Nuti A, Maremmani C, Ceravolo R, Pavese N, Bonuccelli U, Muratorio A
Istituto di Clinica Neurologica, Università di Pisa.
Riv Neurol. 1991 Nov-Dec;61(6):225-7.
Neuroleptic drugs represent the current therapy for Huntington's chorea (HC). However neuroleptics can improve involuntary movements, but not functional performance and disease progression. Several clinical and experimental data suggest the existence of functional relationship between corticosteroids and extrapyramidal system. We administered dexamethasone to six choreics, all female. Dexamethasone was given i.m. at dose of 4 mg/die for 20 days and 8 mg/die for 20 days more. Dexamethasone at both the doses used, determined significant improvement (p less than 0.05) of dyskinesia, evaluated by AIMS, and manual dexterity, evaluated by Tapping test. Although at present it is not clear which mechanism are responsible for this of dexamethasone favourable effect, it might open new perspectives in HC therapy.
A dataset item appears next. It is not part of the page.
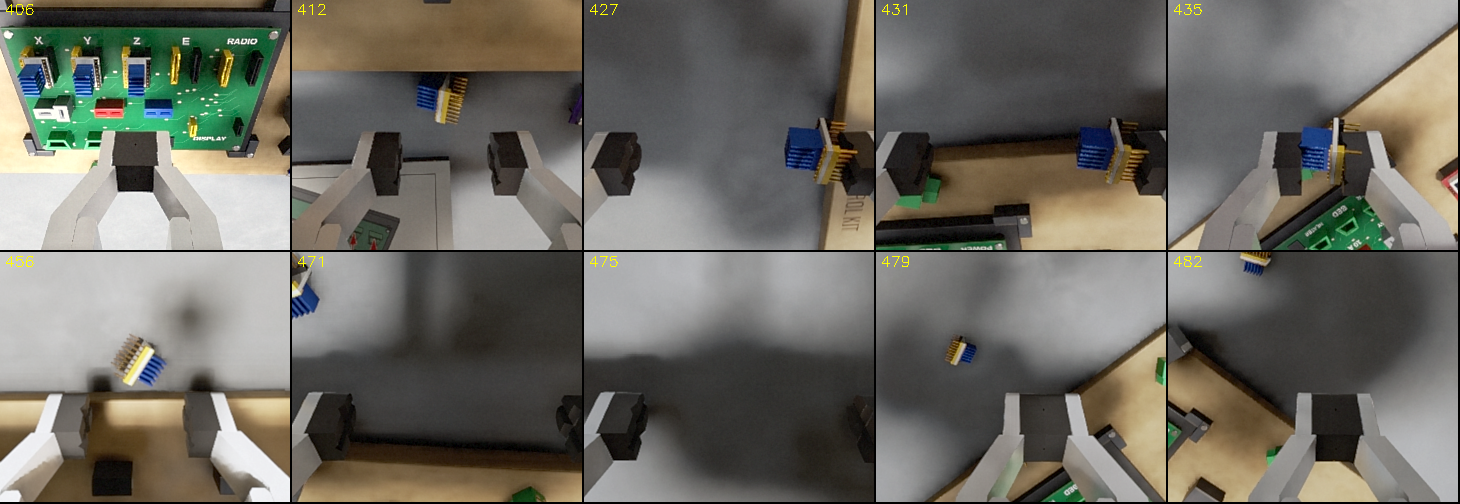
抗精神病药物是目前治疗亨廷顿舞蹈症(HC)的方法。然而,抗精神病药物可以改善不自主运动,但不能改善功能表现和疾病进展。一些临床和实验数据表明,皮质类固醇与锥体外系之间存在功能关系。我们对6名患有舞蹈症的女性患者给予了地塞米松。地塞米松通过肌肉注射给药,剂量为4毫克/天,持续20天,之后剂量增加到8毫克/天,再持续20天。使用的这两种剂量的地塞米松,通过异常不自主运动量表(AIMS)评估,均使运动障碍得到了显著改善(p<0.05),通过敲击试验评估,手部灵活性也得到了显著改善。虽然目前尚不清楚地塞米松产生这种有利作用的机制是什么,但它可能为HC治疗开辟新的前景。